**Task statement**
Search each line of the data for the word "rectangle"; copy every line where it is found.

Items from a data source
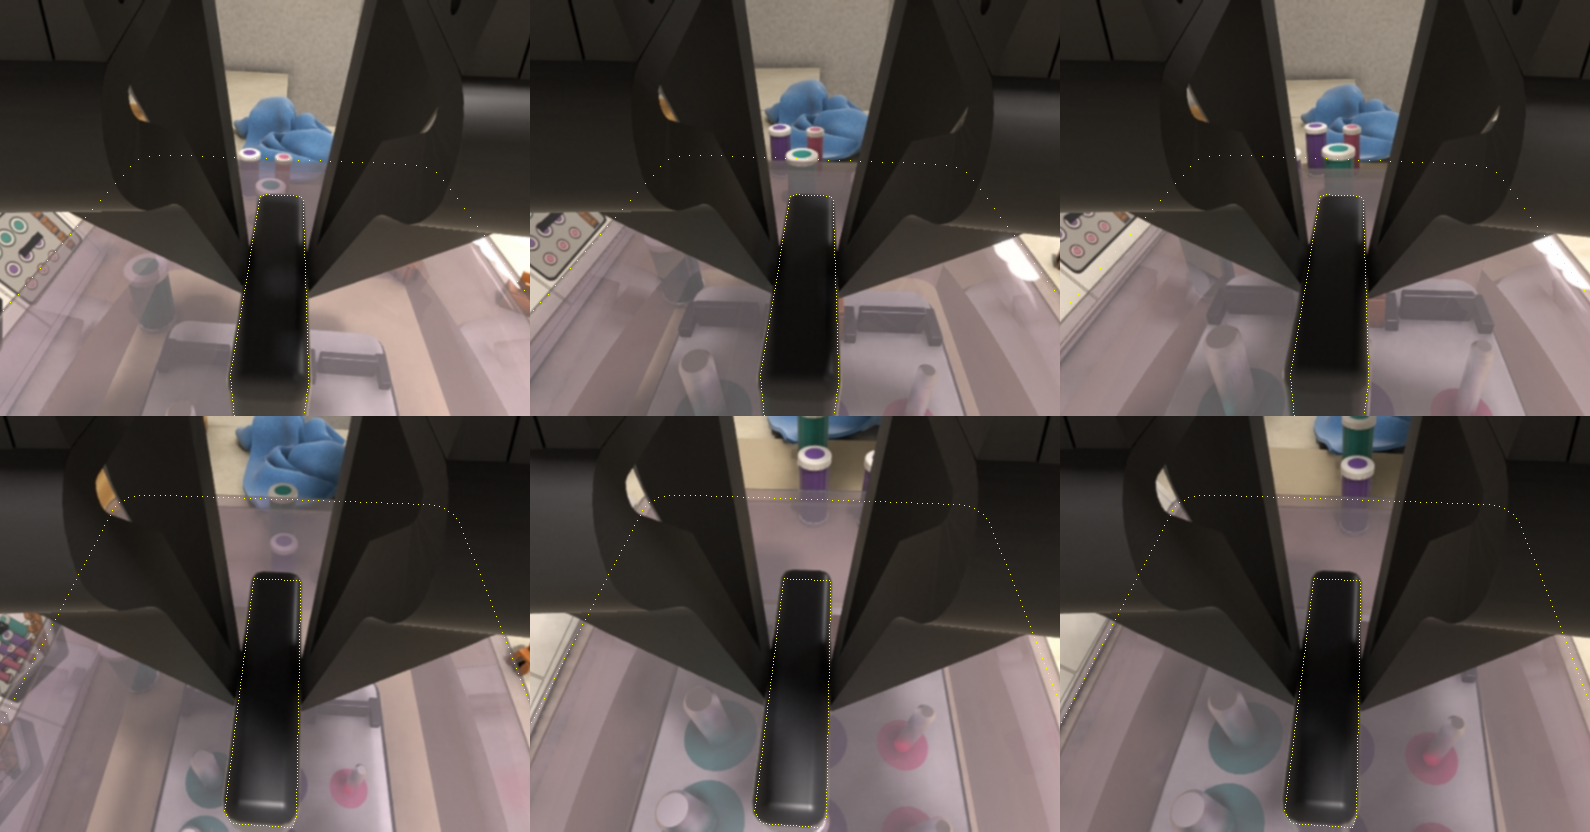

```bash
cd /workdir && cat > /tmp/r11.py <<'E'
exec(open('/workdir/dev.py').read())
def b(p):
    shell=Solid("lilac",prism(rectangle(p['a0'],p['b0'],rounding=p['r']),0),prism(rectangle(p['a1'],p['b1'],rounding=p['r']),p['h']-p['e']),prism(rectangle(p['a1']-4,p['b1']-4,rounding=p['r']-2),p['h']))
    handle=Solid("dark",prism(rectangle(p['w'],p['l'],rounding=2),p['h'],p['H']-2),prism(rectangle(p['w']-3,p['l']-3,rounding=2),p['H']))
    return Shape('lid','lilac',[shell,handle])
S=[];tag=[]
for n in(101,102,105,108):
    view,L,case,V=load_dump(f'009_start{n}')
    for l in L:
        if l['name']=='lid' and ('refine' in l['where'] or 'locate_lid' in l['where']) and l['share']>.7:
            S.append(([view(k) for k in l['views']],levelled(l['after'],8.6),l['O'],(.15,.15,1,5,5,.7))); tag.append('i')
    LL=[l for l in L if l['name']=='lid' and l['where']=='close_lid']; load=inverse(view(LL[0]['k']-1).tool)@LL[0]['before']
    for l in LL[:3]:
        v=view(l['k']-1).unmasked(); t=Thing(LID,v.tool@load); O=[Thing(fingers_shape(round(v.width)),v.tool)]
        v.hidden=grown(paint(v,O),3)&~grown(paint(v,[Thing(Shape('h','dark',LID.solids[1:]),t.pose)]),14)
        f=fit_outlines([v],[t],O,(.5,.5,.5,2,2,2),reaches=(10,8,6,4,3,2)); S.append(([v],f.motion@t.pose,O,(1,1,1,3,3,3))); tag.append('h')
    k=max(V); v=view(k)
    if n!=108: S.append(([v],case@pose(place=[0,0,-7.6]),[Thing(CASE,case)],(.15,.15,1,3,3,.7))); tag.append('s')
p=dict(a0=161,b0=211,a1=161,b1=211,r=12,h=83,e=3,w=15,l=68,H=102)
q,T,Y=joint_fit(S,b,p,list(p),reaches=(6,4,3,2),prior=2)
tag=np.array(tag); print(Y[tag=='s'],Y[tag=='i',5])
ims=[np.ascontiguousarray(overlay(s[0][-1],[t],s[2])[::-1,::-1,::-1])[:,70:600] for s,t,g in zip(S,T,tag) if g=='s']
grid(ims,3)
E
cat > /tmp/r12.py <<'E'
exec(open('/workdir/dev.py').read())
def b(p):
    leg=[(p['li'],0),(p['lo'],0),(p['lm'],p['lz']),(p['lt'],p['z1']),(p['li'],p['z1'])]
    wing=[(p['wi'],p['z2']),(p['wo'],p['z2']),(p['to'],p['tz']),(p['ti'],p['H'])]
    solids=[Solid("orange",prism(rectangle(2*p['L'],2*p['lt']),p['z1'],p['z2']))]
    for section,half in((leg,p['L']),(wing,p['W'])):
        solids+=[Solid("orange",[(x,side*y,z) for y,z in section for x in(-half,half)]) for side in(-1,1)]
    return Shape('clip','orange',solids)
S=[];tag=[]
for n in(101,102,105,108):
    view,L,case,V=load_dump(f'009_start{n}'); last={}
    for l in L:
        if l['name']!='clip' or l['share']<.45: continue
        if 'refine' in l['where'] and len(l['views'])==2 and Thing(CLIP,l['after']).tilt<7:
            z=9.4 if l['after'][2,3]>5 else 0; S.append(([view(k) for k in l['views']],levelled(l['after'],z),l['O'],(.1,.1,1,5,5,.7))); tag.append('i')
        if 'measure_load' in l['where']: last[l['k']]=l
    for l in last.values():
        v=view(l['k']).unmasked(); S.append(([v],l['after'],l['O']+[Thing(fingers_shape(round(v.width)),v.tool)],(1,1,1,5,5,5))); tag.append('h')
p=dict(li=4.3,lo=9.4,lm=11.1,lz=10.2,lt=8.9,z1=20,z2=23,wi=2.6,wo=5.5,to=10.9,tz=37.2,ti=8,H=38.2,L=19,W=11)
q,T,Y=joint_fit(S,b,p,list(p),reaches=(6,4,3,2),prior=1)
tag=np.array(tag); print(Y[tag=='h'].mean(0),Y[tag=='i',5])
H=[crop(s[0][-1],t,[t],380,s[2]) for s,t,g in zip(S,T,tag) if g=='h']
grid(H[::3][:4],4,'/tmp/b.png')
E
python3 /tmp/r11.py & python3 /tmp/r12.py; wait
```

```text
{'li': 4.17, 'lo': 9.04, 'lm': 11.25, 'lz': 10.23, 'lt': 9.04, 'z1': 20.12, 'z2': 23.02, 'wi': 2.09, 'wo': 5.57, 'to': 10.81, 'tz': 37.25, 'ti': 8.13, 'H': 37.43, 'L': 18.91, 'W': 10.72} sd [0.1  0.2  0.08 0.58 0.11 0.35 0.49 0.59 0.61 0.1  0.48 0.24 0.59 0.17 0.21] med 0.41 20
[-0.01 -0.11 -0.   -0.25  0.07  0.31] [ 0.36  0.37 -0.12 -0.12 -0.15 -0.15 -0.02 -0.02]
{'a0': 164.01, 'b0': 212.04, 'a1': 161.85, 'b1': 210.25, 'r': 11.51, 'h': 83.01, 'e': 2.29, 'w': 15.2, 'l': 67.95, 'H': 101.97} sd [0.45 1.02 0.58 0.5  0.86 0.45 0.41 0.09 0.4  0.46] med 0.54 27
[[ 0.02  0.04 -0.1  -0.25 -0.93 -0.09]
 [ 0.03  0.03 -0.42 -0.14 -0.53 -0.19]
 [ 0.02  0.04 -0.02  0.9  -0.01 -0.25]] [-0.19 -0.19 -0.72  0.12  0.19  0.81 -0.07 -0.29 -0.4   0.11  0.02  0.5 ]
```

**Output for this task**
    shell=Solid("lilac",prism(rectangle(p['a0'],p['b0'],rounding=p['r']),0),prism(rectangle(p['a1'],p['b1'],rounding=p['r']),p['h']-p['e']),prism(rectangle(p['a1']-4,p['b1']-4,rounding=p['r']-2),p['h']))
    handle=Solid("dark",prism(rectangle(p['w'],p['l'],rounding=2),p['h'],p['H']-2),prism(rectangle(p['w']-3,p['l']-3,rounding=2),p['H']))
    solids=[Solid("orange",prism(rectangle(2*p['L'],2*p['lt']),p['z1'],p['z2']))]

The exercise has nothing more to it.